Obviously as the list grows, these figures will change, but I think 650+ is a reasonable sample from which to start seeing trends. At times like this, I kind of wish I still had access to the database & software development tools I used to work with in Ye Olde Day Jobbe. I could pull out much more complex reports on this dataset and have fun *for DAYS*.

But yeah. 653. Not that many of us at all, right?

 

Caveat emptor!

1) This sheet is a WORK IN PROGRESS. There are new authors being added to GR every day. Every week, publishers launch more debuts. I’ll try to keep up, but see above re: fallible human with limited time.

2) Let me be perfectly clear: this is in no way meant to be a rigorous statistical analysis of the genre. It was a project I started on the spur of the moment, purely for myself, and it will continue as long as I’m still having fun with it. I do not expect it to satisfy the internet rules-lawyers for whom no source is authoritative enough, no numbers hard enough, no lived experience valid enough – especially if it tells them something they don’t want to hear.

 

The crunchy stuff

Here’s all the TMI about my data source, limitations and assumptions.

Source

This list is compiled from Goodreads entries, and uses the GR genre tags listed under each book. This is the wisdom of crowds writ large, with all that that entails. I am entirely dependent on third parties for the quality of the data. For example: books that have 3000+ user tags have probably got their subgenres broadly correct. Books with only 20-odd shelvings? Eh, not so much. The smaller the sample, the greater the effect of outliers and user errors.

Books

For each author, I have listed one book to represent their work. This was either:

  • the title that had been recommended
  • where a series was recommended, the first book in the series
  • where only the author was recommended, a title I had heard of
  • where only the author was recommended and I had not heard of their work, a title that was well-rated on GR

Definitions

1) I have had to limit the number of columns I used, because GR is hardly prescriptive in its subgenres, and it was not practical to attempt to reproduce the same degree of granularity. SFF subgenre definitions are notoriously blurry anyway, so I took a broad-brush approach.

2) Every entry on the list has Fantasy as one of its genres.

3) Many books have been assigned genre labels on GR which amount to a dozen different ways of saying the same thing. For example:

  • Fiction > Young Adult
  • Fantasy > Young Adult
  • Fiction > Young Adult > Teen

have all been counted in Column E as YA. I’ve done similarly with all varieties of Steampunk, Historical etc to keep the number of columns manageable.

In a similar vein, Epic Fantasy and High Fantasy were aggregated, and Dark Fantasy and Horror.

4) One particular column that has bugged me to no end has been the SF one. I’ve seen an awful lot of what I would class as traditional Epic Fantasy listed also as Science Fiction Fantasy. Is this different to fantasy with SF-nal elements, like time-travel or steampunk?

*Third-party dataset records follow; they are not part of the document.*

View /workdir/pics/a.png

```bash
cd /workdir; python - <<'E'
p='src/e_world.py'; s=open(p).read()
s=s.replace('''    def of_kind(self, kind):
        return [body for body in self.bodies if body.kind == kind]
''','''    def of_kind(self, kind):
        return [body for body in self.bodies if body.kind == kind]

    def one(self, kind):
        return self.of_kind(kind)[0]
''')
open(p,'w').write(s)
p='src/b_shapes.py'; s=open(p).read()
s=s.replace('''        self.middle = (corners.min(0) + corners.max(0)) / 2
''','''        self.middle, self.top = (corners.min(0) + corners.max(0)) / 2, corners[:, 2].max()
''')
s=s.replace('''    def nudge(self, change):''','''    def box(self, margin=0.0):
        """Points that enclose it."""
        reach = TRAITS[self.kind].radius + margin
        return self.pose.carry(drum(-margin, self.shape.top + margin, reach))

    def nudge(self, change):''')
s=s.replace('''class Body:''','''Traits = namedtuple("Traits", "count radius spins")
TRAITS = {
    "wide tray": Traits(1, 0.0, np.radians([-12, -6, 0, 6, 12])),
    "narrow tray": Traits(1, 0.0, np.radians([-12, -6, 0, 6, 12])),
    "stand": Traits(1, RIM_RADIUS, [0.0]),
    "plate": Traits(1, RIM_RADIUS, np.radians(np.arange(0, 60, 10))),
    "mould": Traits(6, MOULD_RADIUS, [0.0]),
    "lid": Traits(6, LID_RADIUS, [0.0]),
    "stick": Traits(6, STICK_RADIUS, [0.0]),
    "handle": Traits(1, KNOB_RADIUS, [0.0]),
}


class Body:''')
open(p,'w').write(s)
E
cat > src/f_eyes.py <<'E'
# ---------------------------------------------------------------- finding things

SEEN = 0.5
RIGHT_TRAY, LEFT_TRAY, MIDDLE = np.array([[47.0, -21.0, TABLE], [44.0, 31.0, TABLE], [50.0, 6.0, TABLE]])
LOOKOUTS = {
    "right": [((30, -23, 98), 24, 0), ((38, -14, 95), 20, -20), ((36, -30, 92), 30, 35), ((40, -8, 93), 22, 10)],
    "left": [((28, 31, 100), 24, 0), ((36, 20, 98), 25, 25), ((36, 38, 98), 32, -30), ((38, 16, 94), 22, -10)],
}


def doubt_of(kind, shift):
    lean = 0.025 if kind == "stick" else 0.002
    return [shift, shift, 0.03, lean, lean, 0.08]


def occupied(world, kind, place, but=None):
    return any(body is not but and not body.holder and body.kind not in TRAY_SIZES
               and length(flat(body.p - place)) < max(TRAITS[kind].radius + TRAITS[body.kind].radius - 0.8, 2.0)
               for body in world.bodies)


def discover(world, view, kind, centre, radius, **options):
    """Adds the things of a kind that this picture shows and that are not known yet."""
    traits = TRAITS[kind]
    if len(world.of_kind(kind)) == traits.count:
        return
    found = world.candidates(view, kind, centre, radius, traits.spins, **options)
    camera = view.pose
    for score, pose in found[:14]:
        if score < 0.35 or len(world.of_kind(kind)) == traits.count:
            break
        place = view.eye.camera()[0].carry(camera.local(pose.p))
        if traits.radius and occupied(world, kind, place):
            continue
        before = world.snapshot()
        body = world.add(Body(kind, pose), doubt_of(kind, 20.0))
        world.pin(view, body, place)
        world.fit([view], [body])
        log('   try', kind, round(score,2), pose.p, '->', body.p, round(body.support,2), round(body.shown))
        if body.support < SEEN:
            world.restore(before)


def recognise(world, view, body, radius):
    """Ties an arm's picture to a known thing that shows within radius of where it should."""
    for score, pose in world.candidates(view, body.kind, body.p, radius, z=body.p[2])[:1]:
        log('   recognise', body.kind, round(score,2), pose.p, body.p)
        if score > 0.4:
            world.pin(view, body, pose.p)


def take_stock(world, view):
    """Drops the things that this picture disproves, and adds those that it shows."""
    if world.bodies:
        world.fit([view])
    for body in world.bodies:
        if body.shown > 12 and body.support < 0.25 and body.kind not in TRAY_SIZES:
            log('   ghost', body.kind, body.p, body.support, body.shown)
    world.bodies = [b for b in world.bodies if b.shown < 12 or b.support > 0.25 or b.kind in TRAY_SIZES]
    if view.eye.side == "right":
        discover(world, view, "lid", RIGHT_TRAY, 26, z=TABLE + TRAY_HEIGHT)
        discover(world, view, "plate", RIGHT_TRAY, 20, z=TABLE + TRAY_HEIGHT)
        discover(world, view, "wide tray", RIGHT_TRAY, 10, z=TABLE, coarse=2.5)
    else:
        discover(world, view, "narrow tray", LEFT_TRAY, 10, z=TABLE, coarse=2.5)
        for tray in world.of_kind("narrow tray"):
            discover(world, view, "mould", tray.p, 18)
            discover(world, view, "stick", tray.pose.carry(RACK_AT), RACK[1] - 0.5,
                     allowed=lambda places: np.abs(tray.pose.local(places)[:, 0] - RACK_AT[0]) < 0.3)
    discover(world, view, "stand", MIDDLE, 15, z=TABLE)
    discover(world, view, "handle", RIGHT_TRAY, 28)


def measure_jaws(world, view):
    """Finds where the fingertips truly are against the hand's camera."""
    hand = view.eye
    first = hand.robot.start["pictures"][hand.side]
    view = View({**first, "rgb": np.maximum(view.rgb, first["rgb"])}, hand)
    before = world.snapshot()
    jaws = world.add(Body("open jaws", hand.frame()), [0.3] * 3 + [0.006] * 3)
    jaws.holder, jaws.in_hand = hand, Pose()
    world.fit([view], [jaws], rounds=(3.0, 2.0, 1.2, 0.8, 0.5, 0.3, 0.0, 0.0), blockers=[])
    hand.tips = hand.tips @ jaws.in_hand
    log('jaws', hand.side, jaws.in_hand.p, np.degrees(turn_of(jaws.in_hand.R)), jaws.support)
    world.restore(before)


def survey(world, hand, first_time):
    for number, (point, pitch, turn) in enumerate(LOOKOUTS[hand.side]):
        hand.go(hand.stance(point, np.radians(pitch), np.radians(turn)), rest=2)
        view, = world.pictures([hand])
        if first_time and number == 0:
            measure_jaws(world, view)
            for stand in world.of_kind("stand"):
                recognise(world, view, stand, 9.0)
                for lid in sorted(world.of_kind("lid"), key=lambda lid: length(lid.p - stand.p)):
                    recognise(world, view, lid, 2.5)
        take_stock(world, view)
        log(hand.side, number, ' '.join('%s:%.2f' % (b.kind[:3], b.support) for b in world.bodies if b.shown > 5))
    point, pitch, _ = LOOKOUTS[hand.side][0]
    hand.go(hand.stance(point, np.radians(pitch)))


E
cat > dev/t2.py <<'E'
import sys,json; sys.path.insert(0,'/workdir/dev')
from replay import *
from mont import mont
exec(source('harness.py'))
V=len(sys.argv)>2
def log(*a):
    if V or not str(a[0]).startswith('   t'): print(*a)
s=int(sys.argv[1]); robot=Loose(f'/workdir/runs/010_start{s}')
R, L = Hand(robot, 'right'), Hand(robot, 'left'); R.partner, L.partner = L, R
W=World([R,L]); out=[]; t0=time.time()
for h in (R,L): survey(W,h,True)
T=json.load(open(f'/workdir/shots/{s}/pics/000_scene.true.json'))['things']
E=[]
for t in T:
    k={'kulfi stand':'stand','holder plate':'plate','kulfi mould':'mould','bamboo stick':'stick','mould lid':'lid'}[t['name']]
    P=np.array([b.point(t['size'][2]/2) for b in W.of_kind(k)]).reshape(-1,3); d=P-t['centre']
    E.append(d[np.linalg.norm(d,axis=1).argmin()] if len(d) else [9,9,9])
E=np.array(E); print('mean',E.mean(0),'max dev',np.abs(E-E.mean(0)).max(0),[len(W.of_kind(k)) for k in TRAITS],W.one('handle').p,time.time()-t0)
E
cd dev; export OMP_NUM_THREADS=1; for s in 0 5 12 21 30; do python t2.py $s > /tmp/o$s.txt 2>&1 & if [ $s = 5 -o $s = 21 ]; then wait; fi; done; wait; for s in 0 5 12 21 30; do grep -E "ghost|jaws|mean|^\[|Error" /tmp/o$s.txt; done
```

Is this people just classifying all fantasy as a subgenre of Science Fiction, the way bookshops do sometimes?

I don’t know, and there’s no way tell, so if any variant of Science Fiction was included in the book’s genre list, it got a tick in that column.

 

Errors & Omissions

I have not read every book in the list, much as I would like to, and neither have I applied my own interpretations/used my discretion over genre tags. Any mistakes/omissions I will gladly hold my hand up to; I am, after all, only human and I have but one life to give.